Compte tenu du désarmement à venir des dernières frégates anti-sous-marines du type F70, la Marine nationale a, en effet, besoin de maintenir jusqu’au bout ces deux bâtiments afin de conserver un format de 15 frégates de premier rang. Cela, jusqu’à ce que les premières unités du programme FTI soient parfaitement opérationnelles. En l’état, la tête de série des cinq futures frégates de taille intermédiaire verra sa construction débuter fin 2019 sur le site Naval Group de Lorient, en vue d’une livraison pour l’heure prévue fin 2023. Or, la marine française est évident prudente car les plateformes de nouvelle génération nécessitent souvent de longues phases de mise au point, en particulier pour le prototype. Cela avait été le cas pour l’Aquitaine, première unité du programme FREMM, livrée en novembre 2012 mais dont l’admission au service actif n’a été prononcée qu’en décembre 2015. La marine se donne donc jusqu’en 2026 pour aboutir à l’ASA de la première FTI, qui intègrera de nombreuses innovations, comme de nouveaux systèmes électroniques - dont le premier radar plaques français - ainsi qu’une architecture informatique de nouvelle génération.

La date de 2026 coïncide logiquement avec celle du retrait du service de la première La Fayette, la seconde unité de ce type devant tirer sa révérence l’année suivante lorsque la deuxième FTI sera opérationnelle. Et, toujours de manière très cohérente, 2027 sera aussi l’année correspondant à la fin de vie des missiles Crotale les plus récents.

Pour mémoire, les FLF sont des bâtiments de 125 mètres de long pour 15.4 mètres de large et 3600 tonnes de déplacement en charge. Le La Fayette a été mis en service en 1996, le Surcouf et le Courbet en 1997, l’Aconit en 1999 et le Guépratte en 2001.

Trois de ces bâtiments vont donc bénéficier d’un programme de modernisation appelé RMV (rénovation à mi-vie) et acté par la nouvelle loi de programmation militaire. On ne sait pas encore quelles frégates en bénéficieront, la décision finale devant être prise prochainement. Logiquement, il devrait s’agir des plus récentes, avec dans ce cas un choix à faire entre la seconde (Surcouf) et la troisième (Courbet), entrée en flotte la même année. Mais au-delà de l’âge, ce qui compte avant tout et déterminera le choix des lauréats à la modernisation, c’est l’état général de chaque navire, notamment sur le plan structurel, son potentiel et sa capacité à durer encore une dizaine d’années.
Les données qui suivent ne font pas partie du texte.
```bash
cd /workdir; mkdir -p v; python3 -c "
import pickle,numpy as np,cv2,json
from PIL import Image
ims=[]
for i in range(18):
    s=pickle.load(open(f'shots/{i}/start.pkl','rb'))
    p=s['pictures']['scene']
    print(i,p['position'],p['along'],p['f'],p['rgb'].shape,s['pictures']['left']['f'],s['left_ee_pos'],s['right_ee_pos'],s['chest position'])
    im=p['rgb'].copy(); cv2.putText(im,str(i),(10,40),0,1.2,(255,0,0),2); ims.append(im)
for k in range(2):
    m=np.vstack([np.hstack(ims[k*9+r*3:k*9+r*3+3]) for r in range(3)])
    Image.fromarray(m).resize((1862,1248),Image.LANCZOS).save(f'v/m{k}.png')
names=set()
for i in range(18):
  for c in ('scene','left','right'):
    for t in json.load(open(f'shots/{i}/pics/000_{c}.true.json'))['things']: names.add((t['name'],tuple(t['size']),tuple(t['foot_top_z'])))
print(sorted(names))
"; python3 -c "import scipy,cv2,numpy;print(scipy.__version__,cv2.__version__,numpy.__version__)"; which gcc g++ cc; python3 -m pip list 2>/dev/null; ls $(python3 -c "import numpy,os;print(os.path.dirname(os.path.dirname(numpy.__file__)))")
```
Cela, alors que les FLF ont depuis leurs débuts énormément navigué, en particulier en eaux chaudes.

Les travaux seront conduits en 2020, 2021 et 2022 à Toulon, à raison d’une frégate par an. La RMV portera sur la modernisation de différents systèmes, dont l’armement. Les installations de tir des 8 missiles antinavire, aujourd’hui des Exocet MM40 Block2, seront modifiées pour la mise en œuvre d’Exocet Block3/Block3c. Le système Crotale avec ses 8 missiles en batterie et 16 en soute sera débarqué et remplacé par deux Sadral avec chacun 6 missiles Mistral. Ces systèmes proviendront des anciennes frégates anti-sous-marines Dupleix, Montcalm et Jean de Vienne, retirées du service en 2014, 2017 et 2018. Remis à niveau, les Sadral mettront en œuvre la dernière version du Mistral, avec un autodirecteur amélioré permettant d’accroître la capacité anti-missile mais aussi le traitement des menaces asymétriques, y compris des cibles de surface telles des embarcations rapides. Les FLF rénovées seront aussi équipées du nouveau sonar de coque KingKlip Mk2 qui leur confèrera une capacité de lutte anti-sous-marine qui fait jusqu'ici défaut à ces bâtiments.

Ainsi modernisées, ces FLF pourront rester en service et conserver leur efficacité jusqu'à la toute fin des années 2020, au minimum. Elles doivent être remplacées par les troisième, quatrième et cinquième FTI, dont les livraisons sont prévues entre 2026 et 2030.